Calls for stricter meat product origin labelling

By Sarah Hills

- Last updated on GMT

Related tags Origin labelling United kingdom

A bid to change the law for country-of-origin labeling of meat is to be launched in the UK by the Conservative Party which, if successful, would affect processed foods containing as little as 10 per cent meat.

The opposition Conservative party claims that current rules are misleading because meat imported from abroad, then processed in Britain and turned into products such as ready meals, sausages and pies, can be labelled British.

However, speaking at the National Farmers’ Union annual conference today, Nick Herbert, shadow secretary for environment, food and rural affairs, is expected to announce plans to introduce a Parliamentary Bill requiring meat and meat products labelled as British or carrying the Union flag to be born and bred in Britain.

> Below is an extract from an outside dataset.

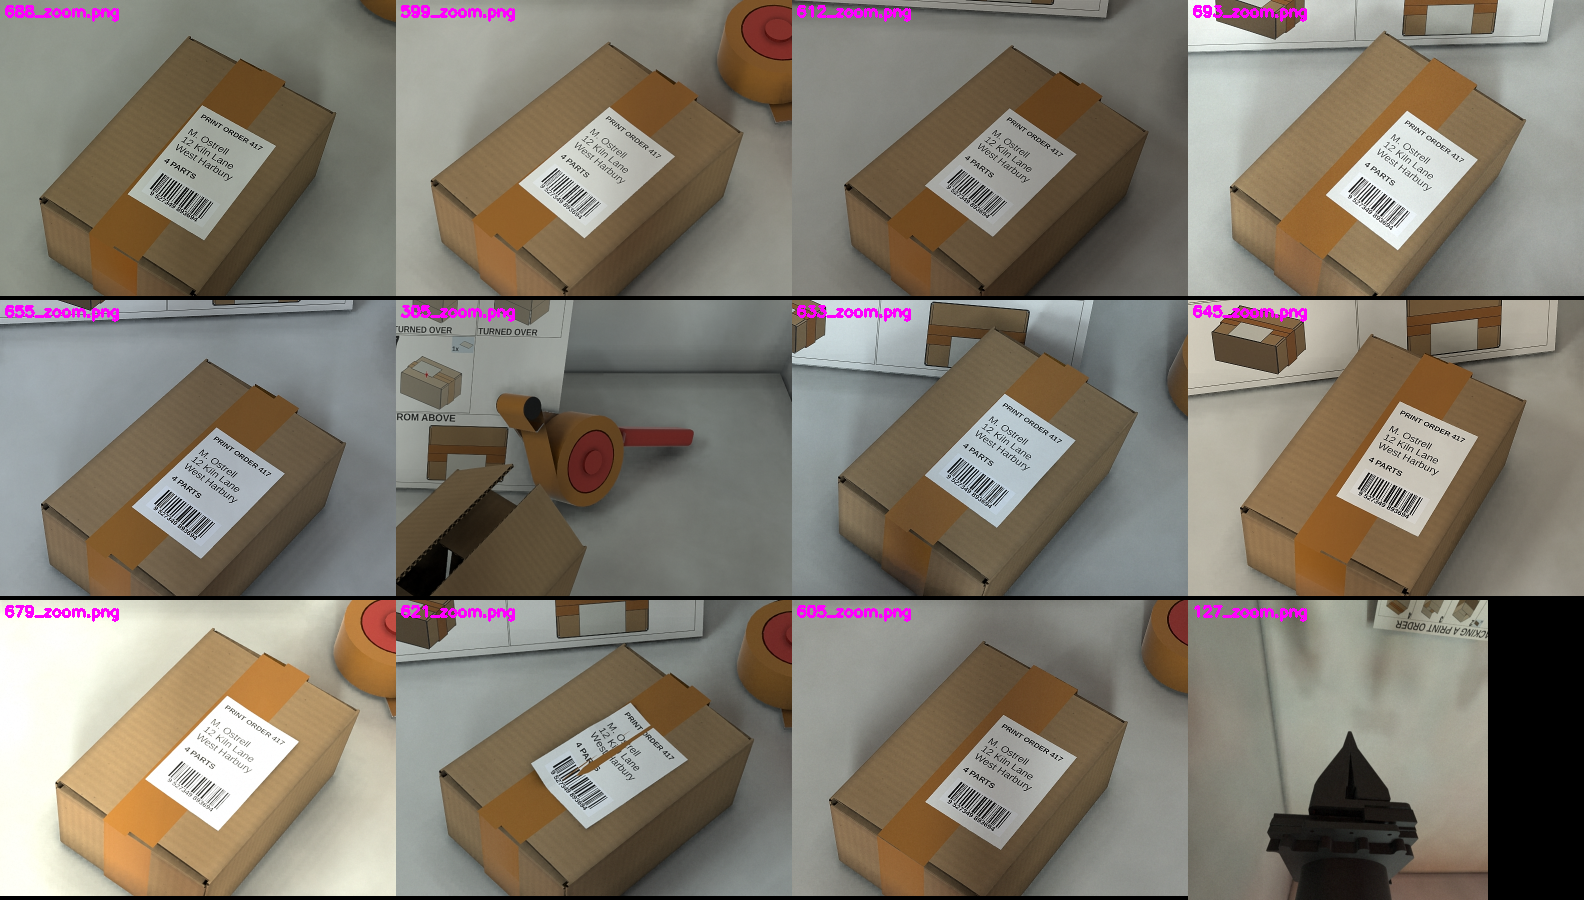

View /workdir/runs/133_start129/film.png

Herbert said in a statement: “A voluntary agreement between major food retailers is inadequate and a compulsory labelling scheme is now essential.

“People have a right to know where their food comes from.”

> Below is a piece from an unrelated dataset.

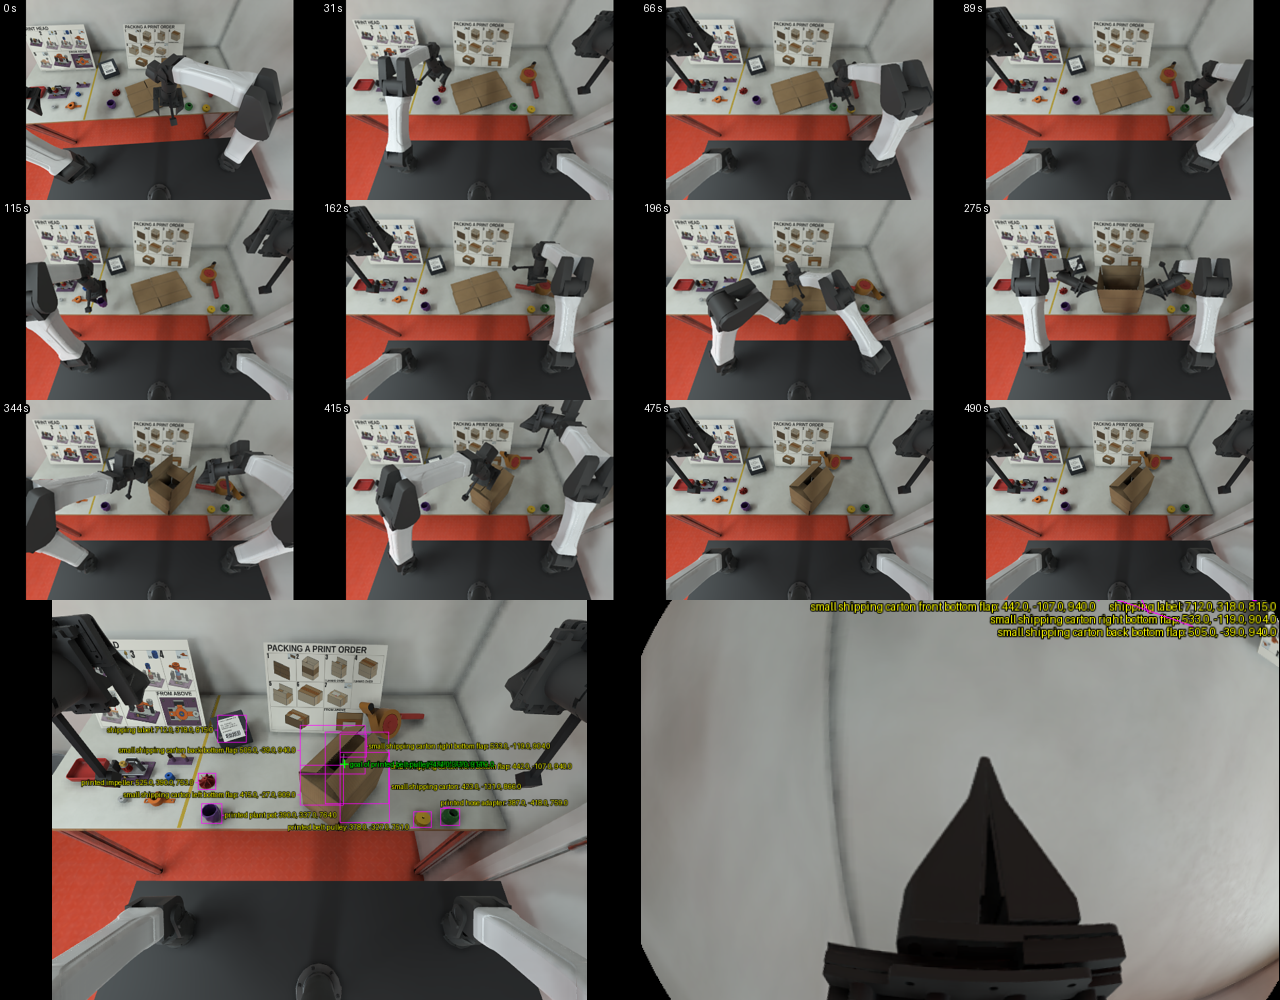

The draft parliamentary bill, part of the Conservatives’ Honest Food campaign, states that the new rules would relate to products containing any meat ingredient(s) which “makes up at least 10 per cent of the product by weight as sold to the ultimate consumer”.

A spokeswoman for the Conservatives told “We did have 25 per cent but then we dropped it because of things like sandwiches, bacon and pasta or chicken and pasta.”

She said that these products may not have a lot of meat in them but some sandwiches for example are emblazoned with a British flag, when they contain meat from abroad.

Helen Munday, director of Food Safety and Science at the Food and Drink Federation, agreed that labelling should not mislead.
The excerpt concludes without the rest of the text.